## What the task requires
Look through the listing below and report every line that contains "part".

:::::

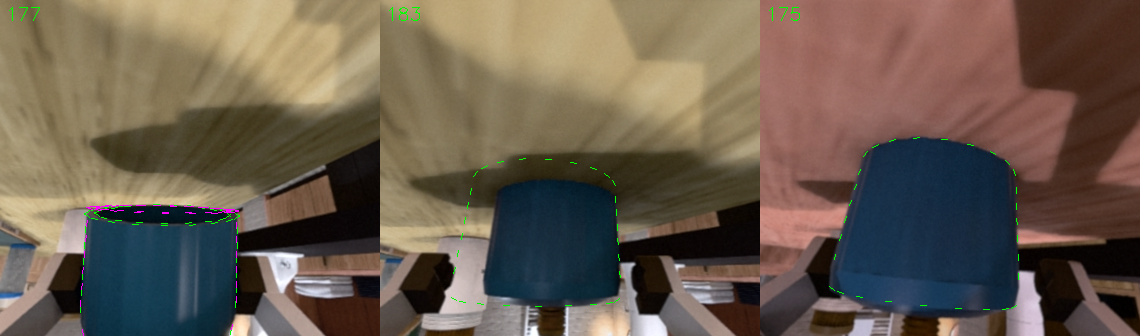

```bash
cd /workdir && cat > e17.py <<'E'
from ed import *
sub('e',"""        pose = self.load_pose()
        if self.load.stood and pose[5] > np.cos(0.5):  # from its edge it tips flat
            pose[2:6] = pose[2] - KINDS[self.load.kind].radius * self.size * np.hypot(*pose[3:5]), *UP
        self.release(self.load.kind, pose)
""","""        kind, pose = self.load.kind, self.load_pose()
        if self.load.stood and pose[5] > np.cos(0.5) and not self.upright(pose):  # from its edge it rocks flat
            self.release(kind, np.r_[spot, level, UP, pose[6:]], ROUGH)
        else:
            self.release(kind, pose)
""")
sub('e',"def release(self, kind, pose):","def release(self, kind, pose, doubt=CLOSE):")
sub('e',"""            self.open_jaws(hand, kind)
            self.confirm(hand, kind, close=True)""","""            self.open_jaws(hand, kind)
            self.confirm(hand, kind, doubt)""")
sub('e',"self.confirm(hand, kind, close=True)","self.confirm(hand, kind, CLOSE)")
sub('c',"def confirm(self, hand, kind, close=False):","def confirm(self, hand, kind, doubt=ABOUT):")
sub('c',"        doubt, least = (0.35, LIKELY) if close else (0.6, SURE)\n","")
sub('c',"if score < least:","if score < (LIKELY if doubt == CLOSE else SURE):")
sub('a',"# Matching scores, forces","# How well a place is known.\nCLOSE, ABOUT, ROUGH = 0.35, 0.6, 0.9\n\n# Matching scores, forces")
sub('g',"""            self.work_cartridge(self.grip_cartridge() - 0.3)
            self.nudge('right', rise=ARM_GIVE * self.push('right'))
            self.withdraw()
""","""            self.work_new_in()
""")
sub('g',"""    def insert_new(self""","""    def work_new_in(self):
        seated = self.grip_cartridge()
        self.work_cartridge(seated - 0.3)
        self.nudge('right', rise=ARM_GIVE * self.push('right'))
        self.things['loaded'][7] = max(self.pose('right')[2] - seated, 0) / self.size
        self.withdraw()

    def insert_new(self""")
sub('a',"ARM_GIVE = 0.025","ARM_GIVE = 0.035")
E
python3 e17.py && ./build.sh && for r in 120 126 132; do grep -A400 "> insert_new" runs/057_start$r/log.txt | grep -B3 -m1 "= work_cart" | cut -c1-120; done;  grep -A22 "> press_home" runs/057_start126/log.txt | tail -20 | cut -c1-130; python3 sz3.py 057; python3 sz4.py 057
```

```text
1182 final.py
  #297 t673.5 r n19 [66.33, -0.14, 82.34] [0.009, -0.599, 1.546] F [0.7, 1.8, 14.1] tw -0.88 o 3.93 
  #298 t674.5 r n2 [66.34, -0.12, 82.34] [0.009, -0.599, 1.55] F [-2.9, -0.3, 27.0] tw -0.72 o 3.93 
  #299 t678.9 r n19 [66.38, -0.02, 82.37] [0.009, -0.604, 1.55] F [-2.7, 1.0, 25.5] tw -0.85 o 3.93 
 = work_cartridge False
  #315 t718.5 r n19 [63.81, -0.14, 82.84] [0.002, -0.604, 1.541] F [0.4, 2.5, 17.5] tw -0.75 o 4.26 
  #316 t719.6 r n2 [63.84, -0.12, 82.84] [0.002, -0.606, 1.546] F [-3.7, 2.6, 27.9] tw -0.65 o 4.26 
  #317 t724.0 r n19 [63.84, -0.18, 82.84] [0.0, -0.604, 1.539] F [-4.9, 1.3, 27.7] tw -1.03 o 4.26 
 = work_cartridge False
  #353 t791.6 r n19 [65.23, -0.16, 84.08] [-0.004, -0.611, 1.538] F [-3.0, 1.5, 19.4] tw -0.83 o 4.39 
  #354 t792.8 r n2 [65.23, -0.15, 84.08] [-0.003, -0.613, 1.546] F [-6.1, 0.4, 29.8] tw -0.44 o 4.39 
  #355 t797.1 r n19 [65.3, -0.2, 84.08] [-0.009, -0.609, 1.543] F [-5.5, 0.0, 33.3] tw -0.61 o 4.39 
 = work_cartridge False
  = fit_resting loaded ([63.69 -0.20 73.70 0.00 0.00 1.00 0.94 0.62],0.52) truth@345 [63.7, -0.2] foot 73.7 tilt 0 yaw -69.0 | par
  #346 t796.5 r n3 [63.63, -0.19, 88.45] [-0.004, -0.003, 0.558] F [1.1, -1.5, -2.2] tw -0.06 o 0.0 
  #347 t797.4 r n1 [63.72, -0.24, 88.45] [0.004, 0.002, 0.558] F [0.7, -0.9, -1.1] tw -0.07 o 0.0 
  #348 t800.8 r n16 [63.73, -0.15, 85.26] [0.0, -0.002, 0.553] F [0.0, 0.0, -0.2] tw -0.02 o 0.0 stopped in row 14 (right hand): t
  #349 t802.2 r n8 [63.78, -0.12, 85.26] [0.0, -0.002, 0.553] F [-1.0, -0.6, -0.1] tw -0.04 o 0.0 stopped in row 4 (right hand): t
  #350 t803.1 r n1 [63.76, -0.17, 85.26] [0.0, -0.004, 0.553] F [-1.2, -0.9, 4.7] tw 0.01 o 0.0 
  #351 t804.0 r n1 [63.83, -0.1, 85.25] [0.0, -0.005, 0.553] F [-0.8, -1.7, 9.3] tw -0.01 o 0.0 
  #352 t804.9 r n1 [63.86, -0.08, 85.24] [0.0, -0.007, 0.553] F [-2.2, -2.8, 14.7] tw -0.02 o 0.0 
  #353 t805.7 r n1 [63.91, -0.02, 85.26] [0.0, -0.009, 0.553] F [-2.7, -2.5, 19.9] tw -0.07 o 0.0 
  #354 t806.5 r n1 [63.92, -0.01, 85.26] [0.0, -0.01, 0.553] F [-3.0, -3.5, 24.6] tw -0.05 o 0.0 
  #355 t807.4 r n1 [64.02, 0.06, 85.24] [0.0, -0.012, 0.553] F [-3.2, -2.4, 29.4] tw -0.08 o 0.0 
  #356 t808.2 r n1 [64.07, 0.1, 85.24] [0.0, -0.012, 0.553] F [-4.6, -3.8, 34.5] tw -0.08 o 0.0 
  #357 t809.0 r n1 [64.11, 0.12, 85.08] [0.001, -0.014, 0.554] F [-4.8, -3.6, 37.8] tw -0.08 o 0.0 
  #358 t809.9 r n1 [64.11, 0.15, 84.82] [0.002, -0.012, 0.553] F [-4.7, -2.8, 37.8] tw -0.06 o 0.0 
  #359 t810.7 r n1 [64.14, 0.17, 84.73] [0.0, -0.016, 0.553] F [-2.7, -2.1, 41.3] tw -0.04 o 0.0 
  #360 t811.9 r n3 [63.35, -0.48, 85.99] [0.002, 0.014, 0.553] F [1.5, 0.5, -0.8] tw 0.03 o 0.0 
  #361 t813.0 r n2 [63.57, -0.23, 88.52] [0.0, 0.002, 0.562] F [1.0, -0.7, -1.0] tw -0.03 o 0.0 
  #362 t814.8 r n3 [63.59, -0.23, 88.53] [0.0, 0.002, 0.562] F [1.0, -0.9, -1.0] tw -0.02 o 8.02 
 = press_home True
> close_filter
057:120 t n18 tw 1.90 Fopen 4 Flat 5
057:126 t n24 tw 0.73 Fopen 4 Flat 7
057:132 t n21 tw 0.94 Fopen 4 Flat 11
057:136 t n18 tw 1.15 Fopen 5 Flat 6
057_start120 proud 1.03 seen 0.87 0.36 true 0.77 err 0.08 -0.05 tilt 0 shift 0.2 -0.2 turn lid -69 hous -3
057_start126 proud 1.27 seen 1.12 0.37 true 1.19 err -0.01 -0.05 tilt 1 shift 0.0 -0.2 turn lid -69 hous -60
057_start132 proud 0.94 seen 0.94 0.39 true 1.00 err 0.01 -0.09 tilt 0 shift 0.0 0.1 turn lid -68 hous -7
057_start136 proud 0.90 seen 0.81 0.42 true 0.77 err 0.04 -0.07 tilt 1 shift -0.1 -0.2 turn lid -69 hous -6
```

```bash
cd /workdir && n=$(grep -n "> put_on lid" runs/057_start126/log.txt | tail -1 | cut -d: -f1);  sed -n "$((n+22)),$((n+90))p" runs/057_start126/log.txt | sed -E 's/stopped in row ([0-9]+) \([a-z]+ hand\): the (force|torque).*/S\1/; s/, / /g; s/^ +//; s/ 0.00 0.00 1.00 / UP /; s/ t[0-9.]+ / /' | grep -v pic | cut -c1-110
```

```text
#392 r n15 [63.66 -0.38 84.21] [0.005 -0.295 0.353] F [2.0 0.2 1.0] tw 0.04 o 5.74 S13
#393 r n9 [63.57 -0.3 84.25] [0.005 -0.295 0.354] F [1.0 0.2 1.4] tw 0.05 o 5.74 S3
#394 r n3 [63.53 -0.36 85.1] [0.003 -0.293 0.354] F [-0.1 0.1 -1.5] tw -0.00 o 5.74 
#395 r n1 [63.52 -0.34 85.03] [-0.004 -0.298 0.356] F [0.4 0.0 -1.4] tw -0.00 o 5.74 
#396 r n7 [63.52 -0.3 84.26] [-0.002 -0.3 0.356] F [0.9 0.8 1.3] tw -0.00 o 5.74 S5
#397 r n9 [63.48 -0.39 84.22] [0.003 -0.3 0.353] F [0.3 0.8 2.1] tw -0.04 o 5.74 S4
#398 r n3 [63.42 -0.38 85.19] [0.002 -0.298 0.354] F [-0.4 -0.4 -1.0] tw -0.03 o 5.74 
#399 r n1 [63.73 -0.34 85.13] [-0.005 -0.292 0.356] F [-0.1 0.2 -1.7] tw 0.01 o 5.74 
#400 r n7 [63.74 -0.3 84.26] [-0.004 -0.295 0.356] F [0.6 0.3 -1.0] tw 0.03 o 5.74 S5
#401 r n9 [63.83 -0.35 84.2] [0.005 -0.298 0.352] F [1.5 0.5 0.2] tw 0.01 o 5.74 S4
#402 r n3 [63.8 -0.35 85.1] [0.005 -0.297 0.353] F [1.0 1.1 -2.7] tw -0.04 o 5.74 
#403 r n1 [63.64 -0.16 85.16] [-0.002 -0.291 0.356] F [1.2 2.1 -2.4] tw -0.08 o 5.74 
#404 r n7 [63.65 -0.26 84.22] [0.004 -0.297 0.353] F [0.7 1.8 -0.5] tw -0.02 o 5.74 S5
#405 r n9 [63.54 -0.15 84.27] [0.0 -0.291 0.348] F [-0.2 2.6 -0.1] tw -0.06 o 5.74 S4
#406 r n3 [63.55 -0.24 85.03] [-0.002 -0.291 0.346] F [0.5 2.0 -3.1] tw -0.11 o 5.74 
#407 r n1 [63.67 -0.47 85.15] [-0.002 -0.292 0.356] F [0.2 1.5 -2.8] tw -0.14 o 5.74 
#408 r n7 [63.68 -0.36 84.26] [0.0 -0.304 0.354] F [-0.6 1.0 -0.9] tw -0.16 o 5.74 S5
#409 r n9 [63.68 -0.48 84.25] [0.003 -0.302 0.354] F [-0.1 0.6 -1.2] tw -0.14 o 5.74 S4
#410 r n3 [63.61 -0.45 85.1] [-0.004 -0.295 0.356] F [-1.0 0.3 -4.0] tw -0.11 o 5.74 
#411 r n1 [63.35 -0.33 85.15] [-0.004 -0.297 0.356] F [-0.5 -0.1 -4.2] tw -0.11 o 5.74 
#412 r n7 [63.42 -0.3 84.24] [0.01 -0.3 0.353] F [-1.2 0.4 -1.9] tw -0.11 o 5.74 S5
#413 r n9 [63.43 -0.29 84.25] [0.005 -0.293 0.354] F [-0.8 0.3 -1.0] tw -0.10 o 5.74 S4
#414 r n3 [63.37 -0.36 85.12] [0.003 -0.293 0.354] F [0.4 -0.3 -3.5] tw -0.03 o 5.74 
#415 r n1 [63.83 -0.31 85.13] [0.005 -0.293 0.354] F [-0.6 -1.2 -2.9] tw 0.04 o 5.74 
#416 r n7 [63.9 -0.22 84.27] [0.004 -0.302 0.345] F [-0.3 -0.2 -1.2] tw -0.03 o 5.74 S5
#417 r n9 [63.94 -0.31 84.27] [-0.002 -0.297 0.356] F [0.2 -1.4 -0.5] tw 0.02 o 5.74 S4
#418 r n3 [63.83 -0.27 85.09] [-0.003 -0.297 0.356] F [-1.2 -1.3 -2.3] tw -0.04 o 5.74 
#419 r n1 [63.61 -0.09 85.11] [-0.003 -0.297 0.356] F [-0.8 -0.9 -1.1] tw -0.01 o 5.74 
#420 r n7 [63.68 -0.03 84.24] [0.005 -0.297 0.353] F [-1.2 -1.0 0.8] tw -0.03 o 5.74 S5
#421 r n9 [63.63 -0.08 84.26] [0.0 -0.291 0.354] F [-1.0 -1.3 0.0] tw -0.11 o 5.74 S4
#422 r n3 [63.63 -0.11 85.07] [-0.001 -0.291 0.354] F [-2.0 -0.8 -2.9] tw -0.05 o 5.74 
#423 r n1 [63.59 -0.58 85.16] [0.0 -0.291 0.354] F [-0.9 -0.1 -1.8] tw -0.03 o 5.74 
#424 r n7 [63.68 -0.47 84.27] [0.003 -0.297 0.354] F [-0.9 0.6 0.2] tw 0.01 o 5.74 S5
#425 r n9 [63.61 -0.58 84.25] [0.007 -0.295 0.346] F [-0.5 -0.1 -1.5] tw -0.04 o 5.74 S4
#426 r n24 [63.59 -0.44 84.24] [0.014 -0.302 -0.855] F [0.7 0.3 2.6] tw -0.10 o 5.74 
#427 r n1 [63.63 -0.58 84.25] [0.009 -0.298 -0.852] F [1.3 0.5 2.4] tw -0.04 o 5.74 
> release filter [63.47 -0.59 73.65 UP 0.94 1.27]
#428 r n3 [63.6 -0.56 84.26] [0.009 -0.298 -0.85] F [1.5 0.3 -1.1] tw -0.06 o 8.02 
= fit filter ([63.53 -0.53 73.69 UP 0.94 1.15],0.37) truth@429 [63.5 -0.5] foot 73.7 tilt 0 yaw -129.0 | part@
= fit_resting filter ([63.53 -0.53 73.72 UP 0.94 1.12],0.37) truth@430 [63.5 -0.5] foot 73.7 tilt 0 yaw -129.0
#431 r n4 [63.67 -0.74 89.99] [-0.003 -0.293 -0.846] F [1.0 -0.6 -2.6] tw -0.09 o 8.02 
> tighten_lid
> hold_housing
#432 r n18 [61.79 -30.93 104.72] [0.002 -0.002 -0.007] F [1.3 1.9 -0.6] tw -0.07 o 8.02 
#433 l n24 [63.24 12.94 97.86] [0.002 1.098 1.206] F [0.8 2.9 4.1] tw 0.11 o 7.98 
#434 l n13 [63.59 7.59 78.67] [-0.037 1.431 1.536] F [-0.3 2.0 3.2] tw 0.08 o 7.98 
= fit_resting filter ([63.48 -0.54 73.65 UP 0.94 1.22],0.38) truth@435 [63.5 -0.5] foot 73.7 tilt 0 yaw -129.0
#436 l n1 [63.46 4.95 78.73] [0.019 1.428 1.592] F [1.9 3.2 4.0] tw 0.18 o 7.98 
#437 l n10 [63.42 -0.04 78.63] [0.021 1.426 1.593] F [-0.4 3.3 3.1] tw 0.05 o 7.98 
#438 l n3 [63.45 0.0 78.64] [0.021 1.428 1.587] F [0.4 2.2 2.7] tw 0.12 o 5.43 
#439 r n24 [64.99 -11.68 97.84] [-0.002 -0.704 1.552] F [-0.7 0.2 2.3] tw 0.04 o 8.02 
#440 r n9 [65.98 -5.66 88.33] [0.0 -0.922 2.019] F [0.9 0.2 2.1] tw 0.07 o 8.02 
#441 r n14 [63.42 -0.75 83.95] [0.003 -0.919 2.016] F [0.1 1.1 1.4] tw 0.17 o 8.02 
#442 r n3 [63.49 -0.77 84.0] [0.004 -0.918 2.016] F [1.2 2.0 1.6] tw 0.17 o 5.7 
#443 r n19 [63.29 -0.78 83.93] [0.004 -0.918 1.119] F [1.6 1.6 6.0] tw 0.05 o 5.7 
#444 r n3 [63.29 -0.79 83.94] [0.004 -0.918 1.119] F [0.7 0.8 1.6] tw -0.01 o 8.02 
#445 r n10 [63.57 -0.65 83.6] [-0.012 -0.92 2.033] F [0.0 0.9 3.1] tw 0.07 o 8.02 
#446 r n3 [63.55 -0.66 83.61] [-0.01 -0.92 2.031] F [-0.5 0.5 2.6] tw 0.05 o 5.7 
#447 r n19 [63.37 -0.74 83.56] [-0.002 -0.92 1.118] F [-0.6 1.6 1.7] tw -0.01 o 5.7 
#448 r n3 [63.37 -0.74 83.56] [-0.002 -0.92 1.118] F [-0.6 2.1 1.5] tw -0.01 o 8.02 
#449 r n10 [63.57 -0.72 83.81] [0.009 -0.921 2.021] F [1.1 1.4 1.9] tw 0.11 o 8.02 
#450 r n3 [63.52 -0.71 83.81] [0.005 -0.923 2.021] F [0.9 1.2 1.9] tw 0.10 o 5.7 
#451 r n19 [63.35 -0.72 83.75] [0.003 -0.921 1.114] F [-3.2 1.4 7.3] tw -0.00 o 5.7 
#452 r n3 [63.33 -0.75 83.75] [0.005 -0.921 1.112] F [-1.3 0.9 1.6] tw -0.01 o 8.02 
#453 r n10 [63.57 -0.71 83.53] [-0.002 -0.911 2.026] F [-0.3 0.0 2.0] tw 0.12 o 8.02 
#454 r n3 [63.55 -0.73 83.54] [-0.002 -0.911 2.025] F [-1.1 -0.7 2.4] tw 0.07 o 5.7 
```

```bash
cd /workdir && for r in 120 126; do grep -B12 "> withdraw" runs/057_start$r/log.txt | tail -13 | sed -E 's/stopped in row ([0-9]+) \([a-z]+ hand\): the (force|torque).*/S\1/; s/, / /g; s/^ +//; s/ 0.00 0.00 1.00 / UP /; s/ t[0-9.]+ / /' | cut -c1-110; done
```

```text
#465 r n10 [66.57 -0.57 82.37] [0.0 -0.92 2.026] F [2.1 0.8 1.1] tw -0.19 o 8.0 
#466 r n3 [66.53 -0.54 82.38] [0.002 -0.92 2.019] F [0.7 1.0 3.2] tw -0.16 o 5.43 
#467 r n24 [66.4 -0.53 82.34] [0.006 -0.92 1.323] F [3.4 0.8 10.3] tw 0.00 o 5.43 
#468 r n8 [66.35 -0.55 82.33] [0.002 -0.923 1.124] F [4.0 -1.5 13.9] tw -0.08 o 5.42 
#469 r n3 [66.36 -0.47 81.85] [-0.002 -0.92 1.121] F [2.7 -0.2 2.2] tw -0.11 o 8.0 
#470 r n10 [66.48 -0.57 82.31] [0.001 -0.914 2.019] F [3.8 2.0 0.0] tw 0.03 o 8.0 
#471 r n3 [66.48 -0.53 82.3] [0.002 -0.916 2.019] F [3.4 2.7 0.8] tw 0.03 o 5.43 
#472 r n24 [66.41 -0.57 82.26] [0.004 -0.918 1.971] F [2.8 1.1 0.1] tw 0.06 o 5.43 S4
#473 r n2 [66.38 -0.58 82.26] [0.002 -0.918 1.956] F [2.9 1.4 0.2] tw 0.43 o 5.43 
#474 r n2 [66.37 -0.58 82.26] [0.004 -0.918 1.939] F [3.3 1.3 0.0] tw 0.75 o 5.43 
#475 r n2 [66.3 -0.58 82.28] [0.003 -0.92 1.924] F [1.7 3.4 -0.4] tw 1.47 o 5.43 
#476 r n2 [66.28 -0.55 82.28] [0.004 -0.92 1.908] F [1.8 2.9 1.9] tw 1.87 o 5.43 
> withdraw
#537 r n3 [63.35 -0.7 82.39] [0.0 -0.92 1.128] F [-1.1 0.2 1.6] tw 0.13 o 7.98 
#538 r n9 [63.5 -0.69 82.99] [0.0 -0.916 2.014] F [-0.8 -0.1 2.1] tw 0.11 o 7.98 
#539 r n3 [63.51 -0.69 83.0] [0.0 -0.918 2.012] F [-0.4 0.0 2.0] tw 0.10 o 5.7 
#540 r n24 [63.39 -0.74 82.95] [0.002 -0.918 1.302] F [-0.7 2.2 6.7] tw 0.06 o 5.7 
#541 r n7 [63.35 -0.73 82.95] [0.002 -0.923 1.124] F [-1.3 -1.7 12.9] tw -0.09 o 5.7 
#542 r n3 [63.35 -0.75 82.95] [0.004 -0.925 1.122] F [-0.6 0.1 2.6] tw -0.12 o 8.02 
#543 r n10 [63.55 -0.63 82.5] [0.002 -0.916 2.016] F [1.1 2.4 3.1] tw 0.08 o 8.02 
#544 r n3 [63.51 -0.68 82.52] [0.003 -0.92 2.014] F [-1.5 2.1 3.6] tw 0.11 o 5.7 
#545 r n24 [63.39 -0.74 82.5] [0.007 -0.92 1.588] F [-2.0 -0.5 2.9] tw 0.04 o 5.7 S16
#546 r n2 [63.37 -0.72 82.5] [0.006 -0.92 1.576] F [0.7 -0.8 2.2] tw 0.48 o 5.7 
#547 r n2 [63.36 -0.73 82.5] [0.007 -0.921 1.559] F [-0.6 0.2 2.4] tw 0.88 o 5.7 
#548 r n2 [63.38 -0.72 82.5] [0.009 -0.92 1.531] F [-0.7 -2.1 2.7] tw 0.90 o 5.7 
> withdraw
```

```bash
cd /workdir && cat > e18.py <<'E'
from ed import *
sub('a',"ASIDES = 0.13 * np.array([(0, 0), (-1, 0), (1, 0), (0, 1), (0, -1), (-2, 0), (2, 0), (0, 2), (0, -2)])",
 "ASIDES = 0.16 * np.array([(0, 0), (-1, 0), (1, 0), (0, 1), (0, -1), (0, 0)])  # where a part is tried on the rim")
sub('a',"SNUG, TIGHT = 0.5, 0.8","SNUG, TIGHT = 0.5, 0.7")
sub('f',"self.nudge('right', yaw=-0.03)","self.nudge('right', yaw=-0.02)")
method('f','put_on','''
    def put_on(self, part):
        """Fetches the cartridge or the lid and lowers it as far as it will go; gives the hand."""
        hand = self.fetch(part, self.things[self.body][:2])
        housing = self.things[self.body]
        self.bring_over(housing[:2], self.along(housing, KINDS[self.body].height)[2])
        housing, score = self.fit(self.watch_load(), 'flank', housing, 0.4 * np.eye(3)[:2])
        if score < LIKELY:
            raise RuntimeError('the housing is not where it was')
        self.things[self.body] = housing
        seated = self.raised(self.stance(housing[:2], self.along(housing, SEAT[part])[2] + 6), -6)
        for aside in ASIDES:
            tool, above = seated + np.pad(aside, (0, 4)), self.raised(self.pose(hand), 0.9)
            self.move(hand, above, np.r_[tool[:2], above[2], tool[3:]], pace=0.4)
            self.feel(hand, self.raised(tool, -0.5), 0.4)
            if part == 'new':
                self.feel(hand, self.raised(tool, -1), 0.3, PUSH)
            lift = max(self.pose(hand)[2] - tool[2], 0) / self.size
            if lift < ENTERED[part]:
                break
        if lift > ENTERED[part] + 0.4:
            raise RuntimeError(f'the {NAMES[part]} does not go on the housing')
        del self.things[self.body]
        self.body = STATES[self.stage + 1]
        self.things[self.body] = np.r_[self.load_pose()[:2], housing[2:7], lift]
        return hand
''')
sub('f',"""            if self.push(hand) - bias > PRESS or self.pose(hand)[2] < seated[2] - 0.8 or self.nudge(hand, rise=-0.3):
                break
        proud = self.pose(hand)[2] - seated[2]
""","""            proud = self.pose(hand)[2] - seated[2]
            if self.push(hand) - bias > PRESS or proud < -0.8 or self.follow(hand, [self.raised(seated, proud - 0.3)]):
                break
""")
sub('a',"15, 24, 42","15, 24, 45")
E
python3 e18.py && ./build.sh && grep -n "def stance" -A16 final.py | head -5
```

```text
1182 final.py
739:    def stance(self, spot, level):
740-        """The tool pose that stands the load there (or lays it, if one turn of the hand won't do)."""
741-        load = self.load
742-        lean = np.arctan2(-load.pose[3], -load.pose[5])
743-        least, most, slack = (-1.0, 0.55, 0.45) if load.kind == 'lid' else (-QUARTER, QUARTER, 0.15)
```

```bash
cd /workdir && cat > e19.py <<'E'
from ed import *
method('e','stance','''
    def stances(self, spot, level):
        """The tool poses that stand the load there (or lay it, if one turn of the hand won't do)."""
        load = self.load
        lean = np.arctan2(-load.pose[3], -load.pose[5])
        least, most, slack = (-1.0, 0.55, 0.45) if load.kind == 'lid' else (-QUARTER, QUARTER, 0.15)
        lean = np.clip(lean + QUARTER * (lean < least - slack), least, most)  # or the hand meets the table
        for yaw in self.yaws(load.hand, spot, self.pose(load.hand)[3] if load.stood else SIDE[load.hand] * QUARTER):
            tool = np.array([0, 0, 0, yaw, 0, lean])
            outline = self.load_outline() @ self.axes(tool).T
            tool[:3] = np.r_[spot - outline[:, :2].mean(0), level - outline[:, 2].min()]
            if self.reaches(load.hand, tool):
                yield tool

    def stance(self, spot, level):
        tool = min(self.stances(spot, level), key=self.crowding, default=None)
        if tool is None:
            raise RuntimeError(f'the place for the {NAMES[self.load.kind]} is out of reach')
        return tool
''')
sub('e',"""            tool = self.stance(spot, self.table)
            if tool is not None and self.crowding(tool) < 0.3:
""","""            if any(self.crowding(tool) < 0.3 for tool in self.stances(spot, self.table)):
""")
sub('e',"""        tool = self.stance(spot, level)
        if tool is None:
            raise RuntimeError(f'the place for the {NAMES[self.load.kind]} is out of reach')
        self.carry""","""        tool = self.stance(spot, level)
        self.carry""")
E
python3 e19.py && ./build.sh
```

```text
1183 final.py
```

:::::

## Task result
= fit filter ([63.53 -0.53 73.69 UP 0.94 1.15],0.37) truth@429 [63.5 -0.5] foot 73.7 tilt 0 yaw -129.0 | part@
 "ASIDES = 0.16 * np.array([(0, 0), (-1, 0), (1, 0), (0, 1), (0, -1), (0, 0)])  # where a part is tried on the rim")
    def put_on(self, part):
        hand = self.fetch(part, self.things[self.body][:2])
        seated = self.raised(self.stance(housing[:2], self.along(housing, SEAT[part])[2] + 6), -6)
            if part == 'new':
            if lift < ENTERED[part]:
        if lift > ENTERED[part] + 0.4:
            raise RuntimeError(f'the {NAMES[part]} does not go on the housing')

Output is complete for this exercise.